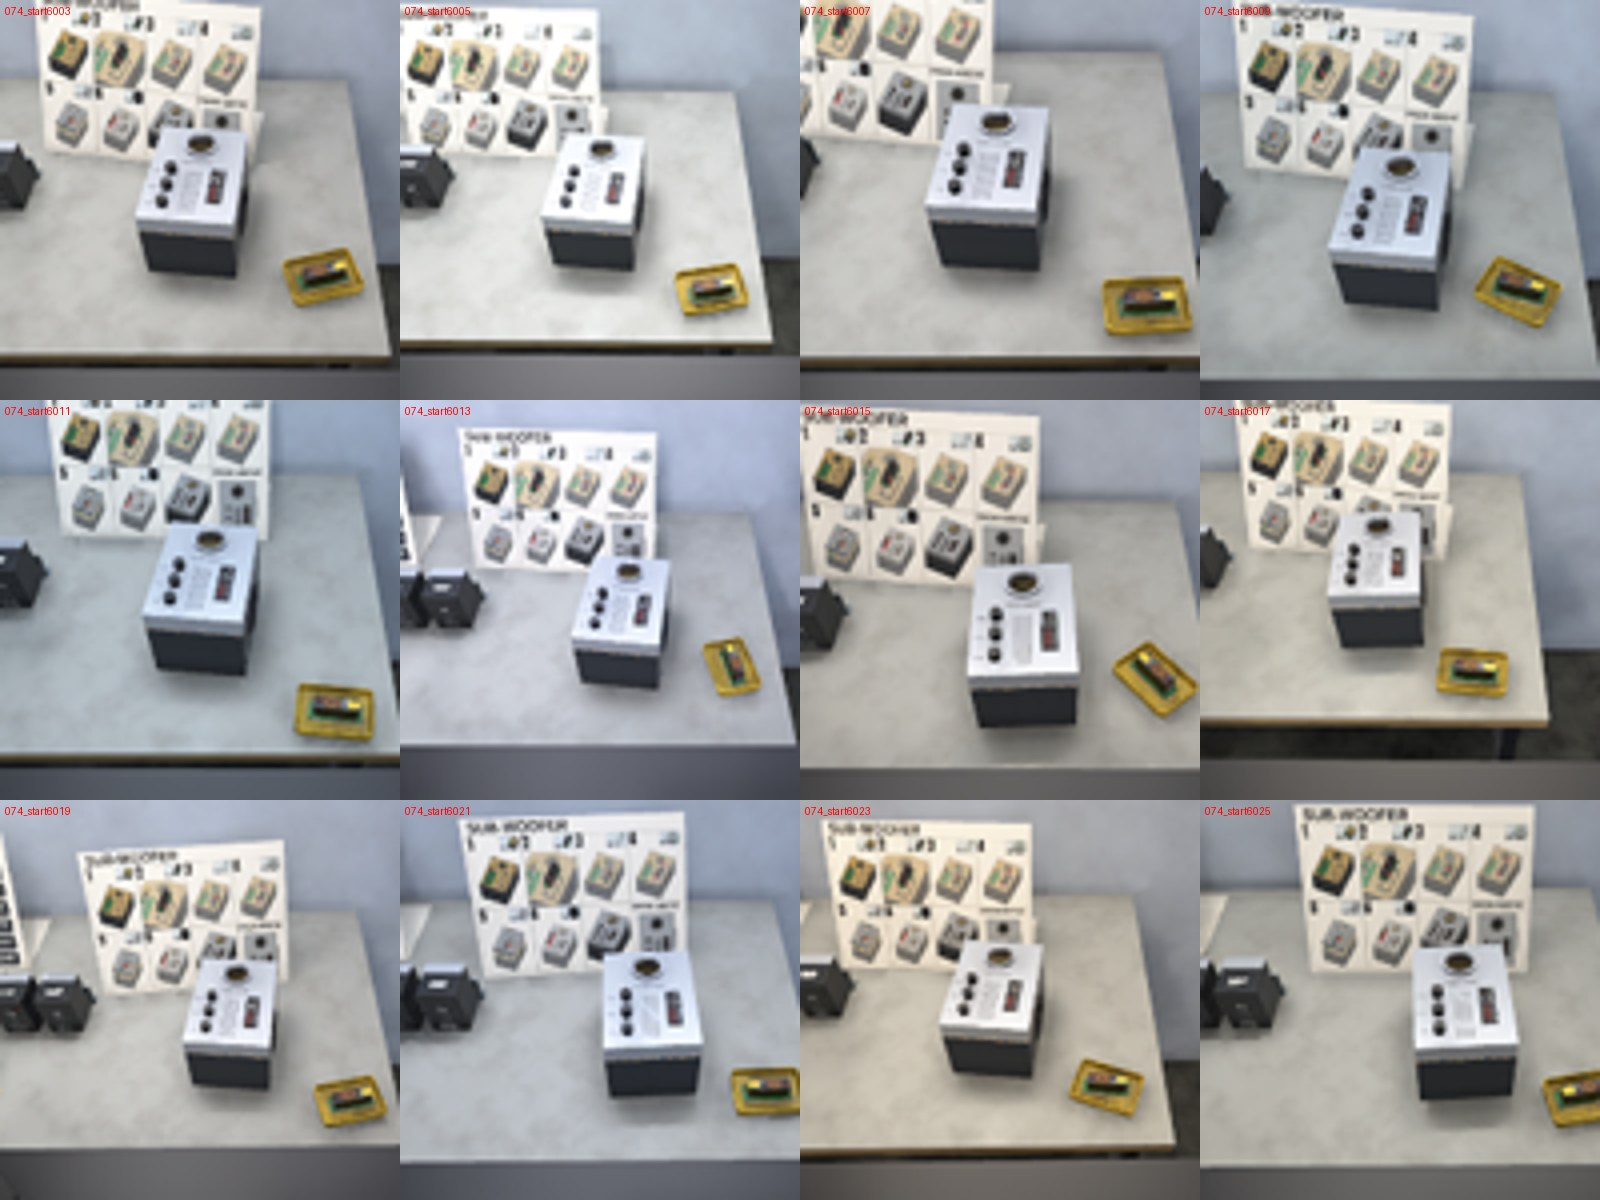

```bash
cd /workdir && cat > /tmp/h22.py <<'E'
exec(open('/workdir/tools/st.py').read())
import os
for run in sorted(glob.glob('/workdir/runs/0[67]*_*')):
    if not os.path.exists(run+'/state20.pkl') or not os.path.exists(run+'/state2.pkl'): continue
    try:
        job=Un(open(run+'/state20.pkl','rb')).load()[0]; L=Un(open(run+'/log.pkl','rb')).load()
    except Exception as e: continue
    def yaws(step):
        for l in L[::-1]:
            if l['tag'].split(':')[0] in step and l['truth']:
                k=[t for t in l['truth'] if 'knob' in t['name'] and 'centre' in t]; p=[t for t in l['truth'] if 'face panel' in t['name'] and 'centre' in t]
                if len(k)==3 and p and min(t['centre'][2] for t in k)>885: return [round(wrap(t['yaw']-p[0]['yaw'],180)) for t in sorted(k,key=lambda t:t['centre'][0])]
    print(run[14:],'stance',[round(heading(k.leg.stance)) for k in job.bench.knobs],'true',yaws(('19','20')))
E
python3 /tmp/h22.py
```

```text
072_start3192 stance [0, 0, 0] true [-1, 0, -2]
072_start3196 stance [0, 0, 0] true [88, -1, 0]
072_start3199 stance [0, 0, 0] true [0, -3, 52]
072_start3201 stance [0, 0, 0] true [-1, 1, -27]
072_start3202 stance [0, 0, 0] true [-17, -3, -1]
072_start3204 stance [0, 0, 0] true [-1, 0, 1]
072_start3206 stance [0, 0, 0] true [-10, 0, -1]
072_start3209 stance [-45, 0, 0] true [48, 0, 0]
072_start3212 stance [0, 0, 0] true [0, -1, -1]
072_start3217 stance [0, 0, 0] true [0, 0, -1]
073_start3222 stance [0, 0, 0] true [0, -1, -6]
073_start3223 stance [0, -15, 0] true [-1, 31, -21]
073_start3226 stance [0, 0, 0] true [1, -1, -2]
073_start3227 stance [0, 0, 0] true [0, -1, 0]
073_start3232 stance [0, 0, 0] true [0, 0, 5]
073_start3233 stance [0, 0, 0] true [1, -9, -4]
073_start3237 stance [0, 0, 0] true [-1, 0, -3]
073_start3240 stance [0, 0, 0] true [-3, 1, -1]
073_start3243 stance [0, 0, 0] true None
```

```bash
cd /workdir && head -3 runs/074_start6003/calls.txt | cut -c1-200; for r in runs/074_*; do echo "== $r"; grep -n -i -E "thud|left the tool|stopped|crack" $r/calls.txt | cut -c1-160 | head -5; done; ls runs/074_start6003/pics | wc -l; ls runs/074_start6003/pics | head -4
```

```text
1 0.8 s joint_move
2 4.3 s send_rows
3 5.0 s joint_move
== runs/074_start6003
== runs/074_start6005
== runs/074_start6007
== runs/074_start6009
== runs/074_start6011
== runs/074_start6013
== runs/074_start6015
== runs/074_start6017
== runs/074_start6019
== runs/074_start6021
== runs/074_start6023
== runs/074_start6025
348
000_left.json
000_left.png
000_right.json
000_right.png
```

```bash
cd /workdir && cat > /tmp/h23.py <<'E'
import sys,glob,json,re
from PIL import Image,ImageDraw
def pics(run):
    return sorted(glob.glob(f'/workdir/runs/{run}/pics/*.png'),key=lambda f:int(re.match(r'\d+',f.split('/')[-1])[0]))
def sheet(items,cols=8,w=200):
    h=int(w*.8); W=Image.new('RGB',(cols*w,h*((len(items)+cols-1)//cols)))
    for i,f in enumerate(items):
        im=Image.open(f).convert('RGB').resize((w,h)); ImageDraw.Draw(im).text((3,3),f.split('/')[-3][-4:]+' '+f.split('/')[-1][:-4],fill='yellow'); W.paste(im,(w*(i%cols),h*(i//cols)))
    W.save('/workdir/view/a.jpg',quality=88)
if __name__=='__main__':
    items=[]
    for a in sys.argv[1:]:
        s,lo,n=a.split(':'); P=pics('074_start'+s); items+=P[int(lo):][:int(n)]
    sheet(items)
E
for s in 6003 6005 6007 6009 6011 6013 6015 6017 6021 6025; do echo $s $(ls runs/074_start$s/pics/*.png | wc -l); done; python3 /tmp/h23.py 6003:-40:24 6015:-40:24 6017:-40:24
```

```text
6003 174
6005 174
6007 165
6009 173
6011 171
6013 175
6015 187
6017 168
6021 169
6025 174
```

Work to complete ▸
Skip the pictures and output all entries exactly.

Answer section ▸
```bash
cd /workdir && cat > /tmp/h22.py <<'E'
exec(open('/workdir/tools/st.py').read())
import os
for run in sorted(glob.glob('/workdir/runs/0[67]*_*')):
    if not os.path.exists(run+'/state20.pkl') or not os.path.exists(run+'/state2.pkl'): continue
    try:
        job=Un(open(run+'/state20.pkl','rb')).load()[0]; L=Un(open(run+'/log.pkl','rb')).load()
    except Exception as e: continue
    def yaws(step):
        for l in L[::-1]:
            if l['tag'].split(':')[0] in step and l['truth']:
                k=[t for t in l['truth'] if 'knob' in t['name'] and 'centre' in t]; p=[t for t in l['truth'] if 'face panel' in t['name'] and 'centre' in t]
                if len(k)==3 and p and min(t['centre'][2] for t in k)>885: return [round(wrap(t['yaw']-p[0]['yaw'],180)) for t in sorted(k,key=lambda t:t['centre'][0])]
    print(run[14:],'stance',[round(heading(k.leg.stance)) for k in job.bench.knobs],'true',yaws(('19','20')))
E
python3 /tmp/h22.py
```

```text
072_start3192 stance [0, 0, 0] true [-1, 0, -2]
072_start3196 stance [0, 0, 0] true [88, -1, 0]
072_start3199 stance [0, 0, 0] true [0, -3, 52]
072_start3201 stance [0, 0, 0] true [-1, 1, -27]
072_start3202 stance [0, 0, 0] true [-17, -3, -1]
072_start3204 stance [0, 0, 0] true [-1, 0, 1]
072_start3206 stance [0, 0, 0] true [-10, 0, -1]
072_start3209 stance [-45, 0, 0] true [48, 0, 0]
072_start3212 stance [0, 0, 0] true [0, -1, -1]
072_start3217 stance [0, 0, 0] true [0, 0, -1]
073_start3222 stance [0, 0, 0] true [0, -1, -6]
073_start3223 stance [0, -15, 0] true [-1, 31, -21]
073_start3226 stance [0, 0, 0] true [1, -1, -2]
073_start3227 stance [0, 0, 0] true [0, -1, 0]
073_start3232 stance [0, 0, 0] true [0, 0, 5]
073_start3233 stance [0, 0, 0] true [1, -9, -4]
073_start3237 stance [0, 0, 0] true [-1, 0, -3]
073_start3240 stance [0, 0, 0] true [-3, 1, -1]
073_start3243 stance [0, 0, 0] true None
```

```bash
cd /workdir && head -3 runs/074_start6003/calls.txt | cut -c1-200; for r in runs/074_*; do echo "== $r"; grep -n -i -E "thud|left the tool|stopped|crack" $r/calls.txt | cut -c1-160 | head -5; done; ls runs/074_start6003/pics | wc -l; ls runs/074_start6003/pics | head -4
```

```text
1 0.8 s joint_move
2 4.3 s send_rows
3 5.0 s joint_move
== runs/074_start6003
== runs/074_start6005
== runs/074_start6007
== runs/074_start6009
== runs/074_start6011
== runs/074_start6013
== runs/074_start6015
== runs/074_start6017
== runs/074_start6019
== runs/074_start6021
== runs/074_start6023
== runs/074_start6025
348
000_left.json
000_left.png
000_right.json
000_right.png
```

```bash
cd /workdir && cat > /tmp/h23.py <<'E'
import sys,glob,json,re
from PIL import Image,ImageDraw
def pics(run):
    return sorted(glob.glob(f'/workdir/runs/{run}/pics/*.png'),key=lambda f:int(re.match(r'\d+',f.split('/')[-1])[0]))
def sheet(items,cols=8,w=200):
    h=int(w*.8); W=Image.new('RGB',(cols*w,h*((len(items)+cols-1)//cols)))
    for i,f in enumerate(items):
        im=Image.open(f).convert('RGB').resize((w,h)); ImageDraw.Draw(im).text((3,3),f.split('/')[-3][-4:]+' '+f.split('/')[-1][:-4],fill='yellow'); W.paste(im,(w*(i%cols),h*(i//cols)))
    W.save('/workdir/view/a.jpg',quality=88)
if __name__=='__main__':
    items=[]
    for a in sys.argv[1:]:
        s,lo,n=a.split(':'); P=pics('074_start'+s); items+=P[int(lo):][:int(n)]
    sheet(items)
E
for s in 6003 6005 6007 6009 6011 6013 6015 6017 6021 6025; do echo $s $(ls runs/074_start$s/pics/*.png | wc -l); done; python3 /tmp/h23.py 6003:-40:24 6015:-40:24 6017:-40:24
```

```text
6003 174
6005 174
6007 165
6009 173
6011 171
6013 175
6015 187
6017 168
6021 169
6025 174
```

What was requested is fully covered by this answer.